En vez de una hora, como había calculado Shaina, tardó cerca de tres en completar el trayecto, y para colmo, al llegar al punto indicado no vio aldea alguna por más que oteó a su alrededor: ni casas, ni farolas, ni un mísero cartel al estilo de las películas del oeste que rezase "Rodorio, 18 habitantes". Nada.
Nada de nada, joder.
—Vale, amigo, existe una remota posibilidad de que la hayamos cagado fiándonos de esa italiana —murmuró con una caricia en la cabeza del animal, que la miró con su habitual serenidad.
Se recostó en un árbol y miró la luna unos segundos con las lágrimas asomándosele a los ojos. El jueves por la noche su vida era normal y anodina, tal como a ella le gustaba, y ahora, veinticuatro horas después, se hallaba en mitad de la nada más absoluta, desorientada y renegando de su mala suerte. Era injusto, era muy injusto.
La saliva se negaba a pasar garganta abajo, pero forzó el gesto llevándose una mano al cuello mientras se recomponía. Cuando volvió a hablar, su tono era firme y contenido:
—Bull, esto es una mierda, en eso estamos de acuerdo, pero hasta ahora siempre hemos salido adelante... ¿por qué iba a ser diferente esta vez? —dijo a media voz— Venga, sigamos buscando, como mínimo tenemos que dar con un lugar donde dormir y te juro que no pienso tardar tres horas en encontrar una cama, así que no volveremos por donde vinimos... además, tampoco estoy segura de saber desandar todo el camino, si te digo la verdad...
Deambularon durante cuarenta minutos más; tenía la nariz y las manos frías y los pies fatigados, pero no se rindió ni dejó de sonreír amistosamente al animal, que husmeaba cada pulgada del terreno disfrutando de los hallazgos de olores y sonidos nuevos para él. El desaliento iba apoderándose de ella poco a poco y su mente se llenaba de visiones pesimistas en las cuales era capturada y torturada con saña, a pesar de lo cual siguió caminando como si el movimiento fuese la única posibilidad.
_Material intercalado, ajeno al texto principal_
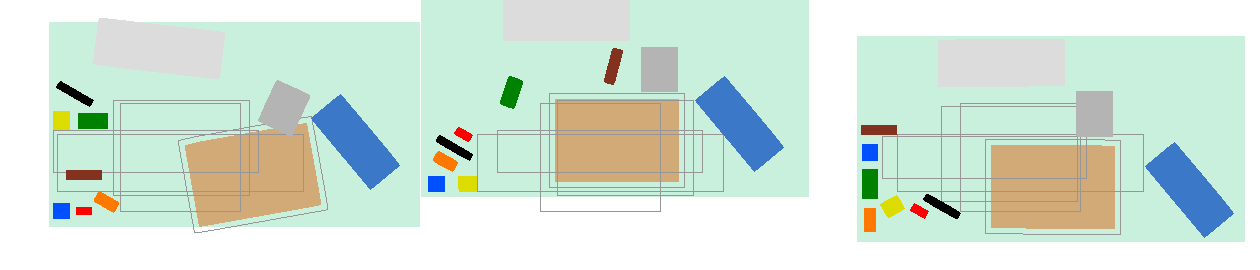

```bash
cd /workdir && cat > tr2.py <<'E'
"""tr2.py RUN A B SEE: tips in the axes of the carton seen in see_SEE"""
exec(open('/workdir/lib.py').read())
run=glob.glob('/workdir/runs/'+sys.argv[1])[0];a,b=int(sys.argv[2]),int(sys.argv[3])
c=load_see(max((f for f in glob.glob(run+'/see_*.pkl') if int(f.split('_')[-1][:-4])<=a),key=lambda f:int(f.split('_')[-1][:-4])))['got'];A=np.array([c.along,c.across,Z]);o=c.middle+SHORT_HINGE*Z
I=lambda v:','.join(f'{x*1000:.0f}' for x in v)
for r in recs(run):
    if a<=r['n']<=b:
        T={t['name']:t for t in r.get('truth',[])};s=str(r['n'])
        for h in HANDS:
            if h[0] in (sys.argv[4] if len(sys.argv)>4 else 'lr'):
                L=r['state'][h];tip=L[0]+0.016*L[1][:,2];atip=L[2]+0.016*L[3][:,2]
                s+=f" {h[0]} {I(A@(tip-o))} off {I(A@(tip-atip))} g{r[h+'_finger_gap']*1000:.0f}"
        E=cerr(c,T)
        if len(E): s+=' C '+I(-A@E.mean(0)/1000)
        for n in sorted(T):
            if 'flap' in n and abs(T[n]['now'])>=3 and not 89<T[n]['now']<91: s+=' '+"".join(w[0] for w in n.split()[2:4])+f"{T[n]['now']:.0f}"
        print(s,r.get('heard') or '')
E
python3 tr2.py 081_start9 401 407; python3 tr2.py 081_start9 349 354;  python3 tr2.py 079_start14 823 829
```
Creía que todo estaba perdido y que tendría que esconderse en alguna isla, cuando de repente, lo divisó a lo lejos, conteniendo un suspiro de asombro: una sucesión de extrañas edificaciones, borrosas y apenas perceptibles, situadas a lo largo de un monte en cuya cima una tenue luz brillaba como un faro, reconfortante y utópica a la vez.
—Chico, dime que tú también ves eso... —pidió a su amigo con la mirada fija en aquellas construcciones que le costaba distinguir y que, sin embargo, estaba segura, se encontraban allí— Porque si ya estoy en la fase de ver espejismos, nos vamos a la mierda...
No esperó respuesta ni apartó los ojos: con la misma determinación que si estuviese hipnotizada, reanudó la marcha dispuesta a alcanzar lo que quiera que fuesen esas aparentes ruinas que acababan de convertirse en su único objetivo.